Поблагодарив Потоцкого за такое ничем не заслуженное расположение, я обещал последовать во всем его наставлениям, а в три часа явиться к обеду.
Обед выбором блюд и вин изобличал в Потоцком тонкого гастронома. В. был в отличном расположении духа, особенно после двух-трех рюмок старого кипрского вина и после весьма тонко отпускаемых ему хозяином комплиментов, вроде того, что князь был-де изумлен решимостью и самоотвержением В., что весь город только об этом и говорит, что большинство даже обвиняет его за такое рискование собой, ибо такими офицерами нельзя жертвовать без крайней надобности и т. п. Речь велась попеременно на русском и французском языках. Исподволь Потоцкий свел разговор и на меня, вызвав уже немного осоловевшего В. на откровенности. Он с видом некоторого покровительства повторил уже известные мне отзывы, что я замечательно смелый и как бы среди горцев выросший наездник, что мое знание туземных языков и местных обстоятельств – вещи весьма полезные, но что нельзя же молодому человеку, в маленькой гражданской должности состоящему, лезть в авторитеты, да еще по военным вопросам… Заметно было, однако, что В., довольный достигнутым результатом, то есть устранением всяких дальнейших попыток к осуществлению моего предположения и низведением его на степень брошенных забвению дел, терял дальнейший интерес и едва ли бы стал еще задаваться какими-нибудь враждебными против меня замыслами.

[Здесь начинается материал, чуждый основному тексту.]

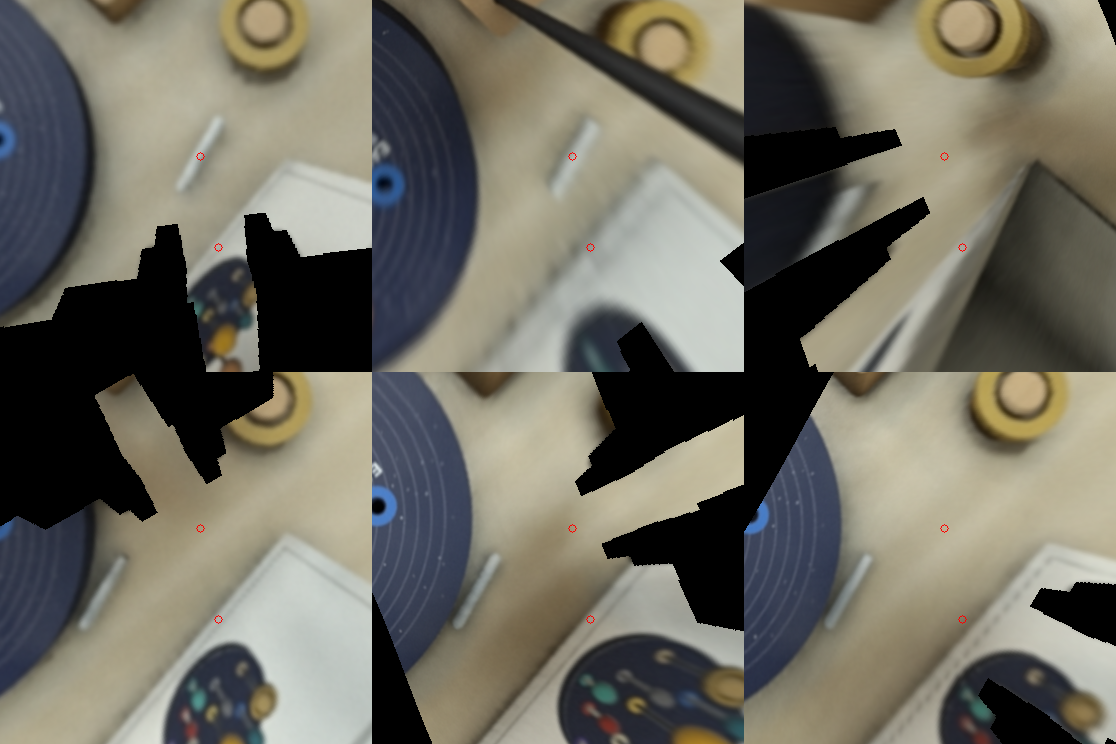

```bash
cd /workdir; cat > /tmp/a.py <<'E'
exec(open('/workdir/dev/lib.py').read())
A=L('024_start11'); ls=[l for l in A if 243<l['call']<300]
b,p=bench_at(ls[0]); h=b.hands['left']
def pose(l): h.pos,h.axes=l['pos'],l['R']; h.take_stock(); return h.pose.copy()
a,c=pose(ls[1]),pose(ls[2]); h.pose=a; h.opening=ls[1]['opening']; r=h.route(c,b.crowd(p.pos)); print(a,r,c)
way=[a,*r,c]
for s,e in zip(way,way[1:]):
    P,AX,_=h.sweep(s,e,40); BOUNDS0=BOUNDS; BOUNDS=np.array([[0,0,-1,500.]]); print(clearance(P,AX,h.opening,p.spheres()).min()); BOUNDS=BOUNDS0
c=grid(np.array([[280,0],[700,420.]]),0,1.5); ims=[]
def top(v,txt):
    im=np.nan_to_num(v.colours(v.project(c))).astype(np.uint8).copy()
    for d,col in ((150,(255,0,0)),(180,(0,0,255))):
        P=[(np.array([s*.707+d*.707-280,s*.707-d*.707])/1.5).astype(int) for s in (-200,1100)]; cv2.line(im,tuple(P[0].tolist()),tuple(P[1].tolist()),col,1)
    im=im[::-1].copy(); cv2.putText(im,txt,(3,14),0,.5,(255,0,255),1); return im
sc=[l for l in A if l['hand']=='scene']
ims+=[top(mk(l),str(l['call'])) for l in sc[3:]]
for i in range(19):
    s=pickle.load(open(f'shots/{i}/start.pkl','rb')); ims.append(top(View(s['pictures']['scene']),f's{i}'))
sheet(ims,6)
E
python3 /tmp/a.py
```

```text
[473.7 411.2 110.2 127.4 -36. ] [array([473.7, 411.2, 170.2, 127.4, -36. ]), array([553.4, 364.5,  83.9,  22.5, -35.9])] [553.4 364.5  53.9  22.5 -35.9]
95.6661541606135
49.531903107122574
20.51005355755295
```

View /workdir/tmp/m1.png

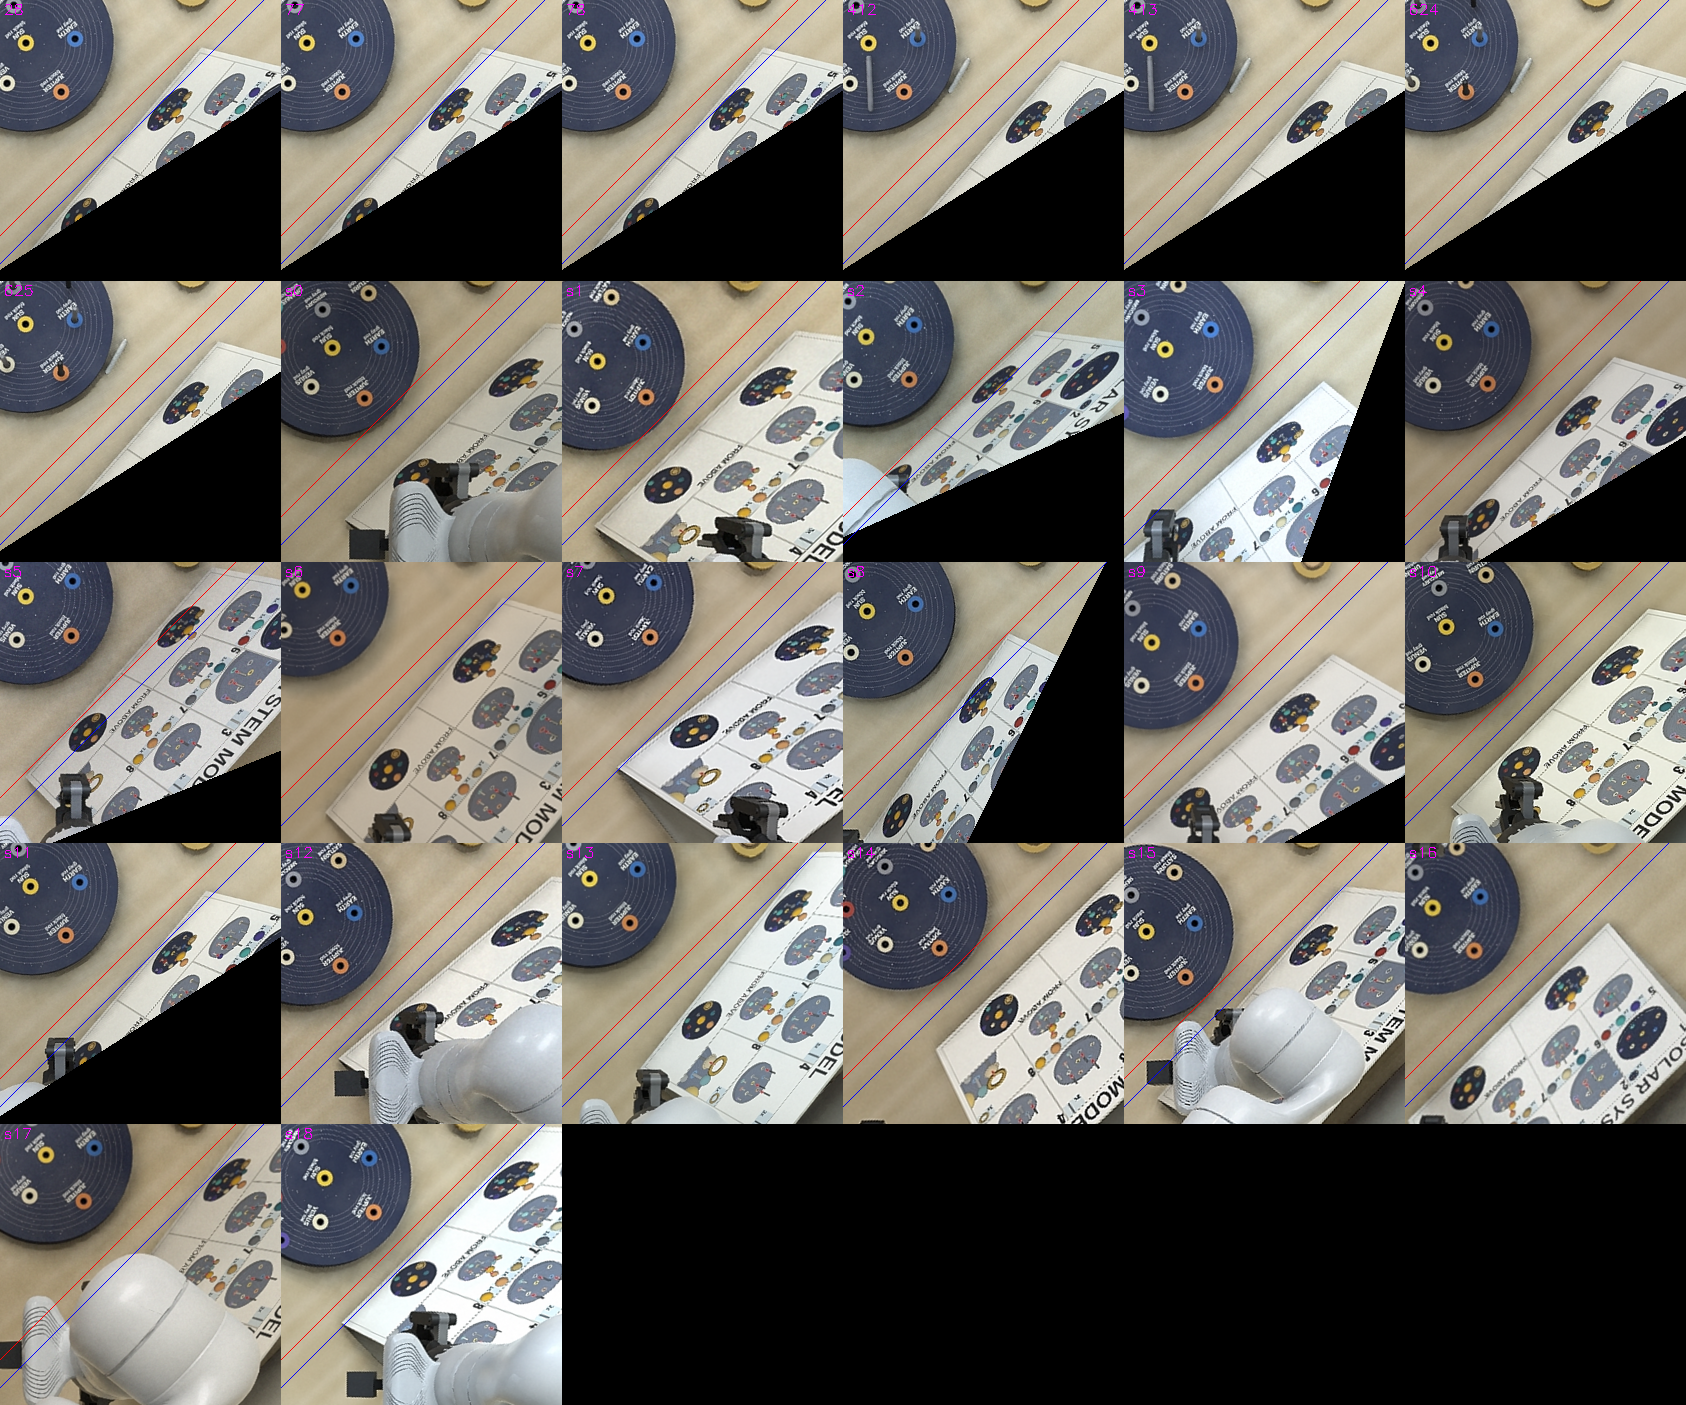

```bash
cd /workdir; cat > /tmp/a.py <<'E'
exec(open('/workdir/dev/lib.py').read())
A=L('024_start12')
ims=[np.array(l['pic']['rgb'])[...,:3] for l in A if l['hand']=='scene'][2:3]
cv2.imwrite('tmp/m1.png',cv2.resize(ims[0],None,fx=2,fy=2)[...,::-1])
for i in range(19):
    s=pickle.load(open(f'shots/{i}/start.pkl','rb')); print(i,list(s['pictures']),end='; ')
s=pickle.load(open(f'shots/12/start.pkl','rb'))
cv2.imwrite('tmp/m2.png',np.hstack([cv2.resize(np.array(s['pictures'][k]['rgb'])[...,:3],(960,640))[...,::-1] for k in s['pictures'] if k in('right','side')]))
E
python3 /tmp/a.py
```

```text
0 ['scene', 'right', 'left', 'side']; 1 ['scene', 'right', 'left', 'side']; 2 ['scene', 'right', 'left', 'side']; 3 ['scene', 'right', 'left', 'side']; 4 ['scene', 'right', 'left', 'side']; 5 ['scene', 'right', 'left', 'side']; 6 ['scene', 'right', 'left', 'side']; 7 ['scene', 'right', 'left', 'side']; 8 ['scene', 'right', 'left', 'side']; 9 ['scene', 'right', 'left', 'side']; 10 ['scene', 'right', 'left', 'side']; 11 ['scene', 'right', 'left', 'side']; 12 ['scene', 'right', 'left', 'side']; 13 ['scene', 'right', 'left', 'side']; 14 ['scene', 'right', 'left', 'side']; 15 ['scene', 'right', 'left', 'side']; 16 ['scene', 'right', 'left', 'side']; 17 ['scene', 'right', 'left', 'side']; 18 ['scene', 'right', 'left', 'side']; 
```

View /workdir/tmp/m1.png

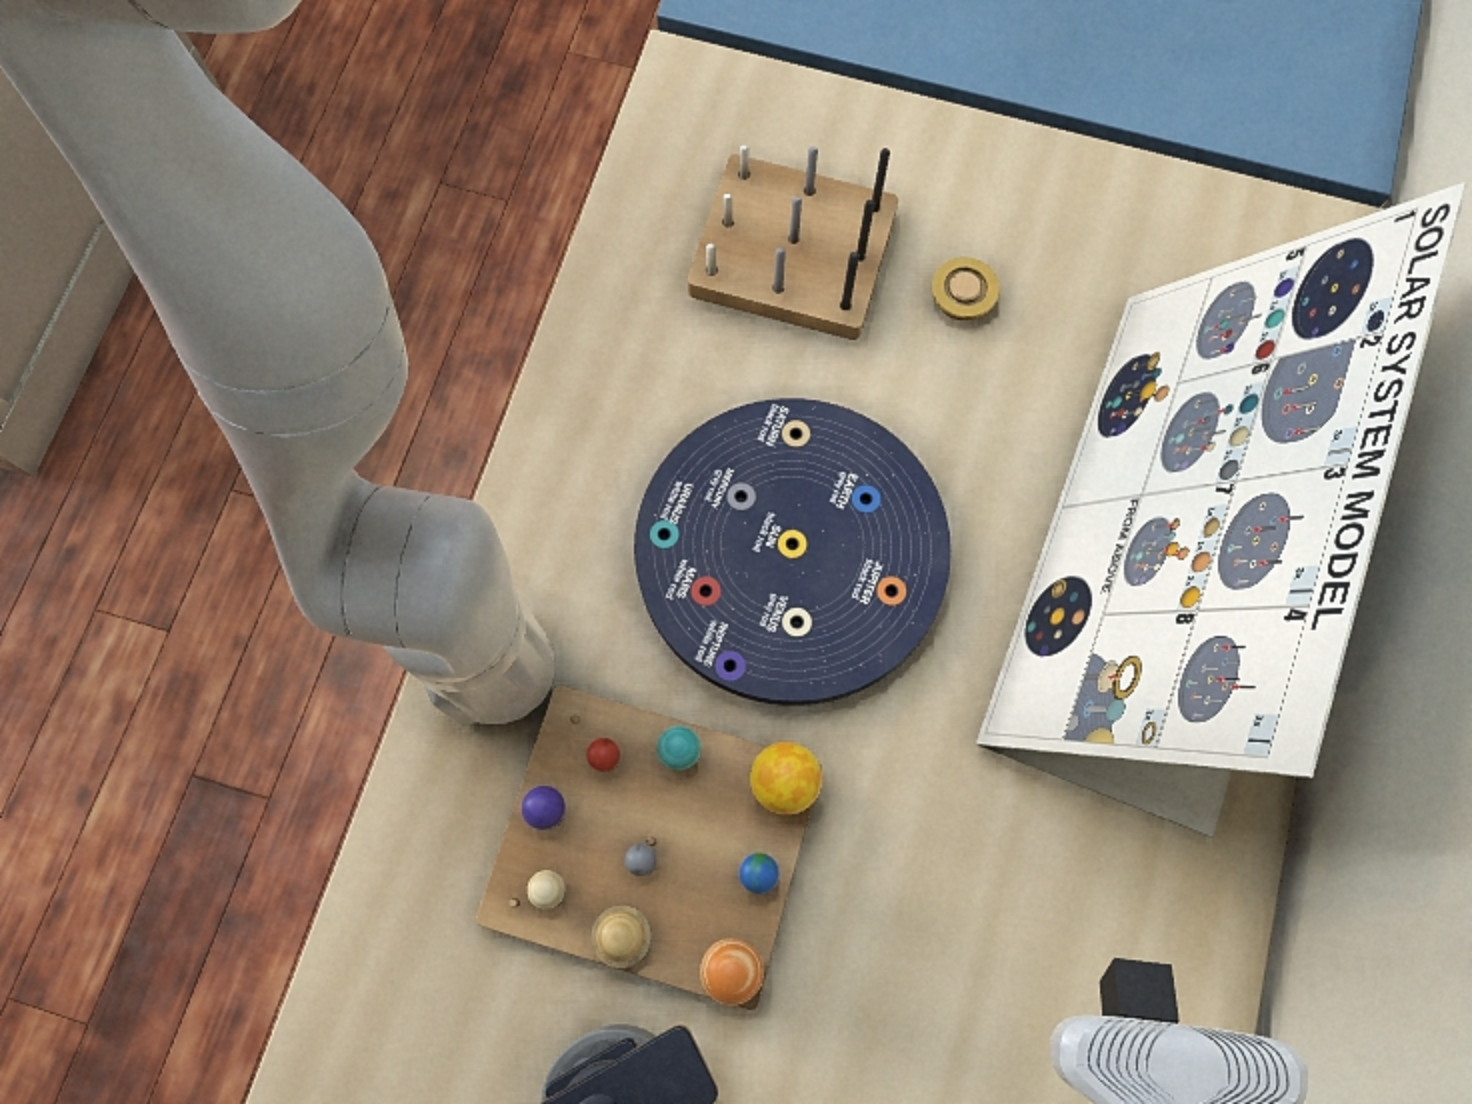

После его ухода Потоцкий выразил удовольствие результатом обеда. «В., очевидно, считает все дело поконченным и через несколько дней забудет о вашем существовании, чего только и следует желать, ибо от кого нельзя ожидать себе ничего хорошего, нужно сделать того для себя безвредным». Ходячий мешок житейской премудрости был этот тонкий воспитанник иезуитской школы…
Распростившись с Потоцким, обещавшим мне полное содействие, если я встречу в чем-нибудь надобность, я отправился к Челокаеву узнать, когда он думает выехать; очень обрадовался его ответу, что завтра же. Хотелось мне уже скорее вернуться домой, то есть в полумрачную саклю в Тионетах, отдохнуть, покончить некоторые дела по жалобам жителей, разбор коих был прерван несколько недель назад.
Так, казалось мне, окончилась возбужденная моей запиской многосложная история, не оставившая во мне ничего, кроме некоторого упадка духа и неодолимого желания скорее переменить место служения. Впоследствии оказались для меня, однако, совершенно неожиданно результаты, о которых я меньше всего мог думать.
На первых же днях по возвращении в Тионеты оказалось, что Челокаев не намерен был изменять своих отношений ко мне. Предлагать мне прямо увольнение после высказанного наместником желания, чтоб я оставался в округе, он не мог, но достигнуть этого рассчитывал путем всяких придирок и неприятностей, от которых я, конечно, сам должен был уйти. Я это понимал, и нетерпение поскорее убраться из округа усиливалось с каждым днем. Я решился дотянуть как-нибудь до осени и тогда уже уехать в Тифлис; к этому времени все высшие власти собирались в город после летних походов и разъездов по краю, и я мог бы начать хлопоты о получении какого-нибудь другого назначения.
Как только стаяли снега и наступило удобное время для разъездов по горам, я оставил Тионеты, чтобы в последний раз побывать в ущельях Пшавии и Хевсурии и распрощаться с местами, к которым я в течение четырех лет не только привык, но чувствовал какой-то особенный род привязанности. Эта грозно дикая природа, эти бешеные потоки, тропинки над бездонными пропастями, эта торжественная тишина на высотах, блестящих снегом, укрепленные аулы, с ног до головы вооруженные люди, напоминающие о беспрерывной борьбе с опасностями, – все вместе заключало в себе какую-то особенную, труднообъяснимую поэзию и производило какое-то наркотическое действие, вызывавшее в моей юношеской голове бесконечные фантазии. Я провел в этих разъездах все лето, посвящая большую часть времени разбирательству бесконечных тяжб горцев между собой и целыми обществами да наблюдениям и собиранию материалов для подробного описания Пшавии и Хевсурии.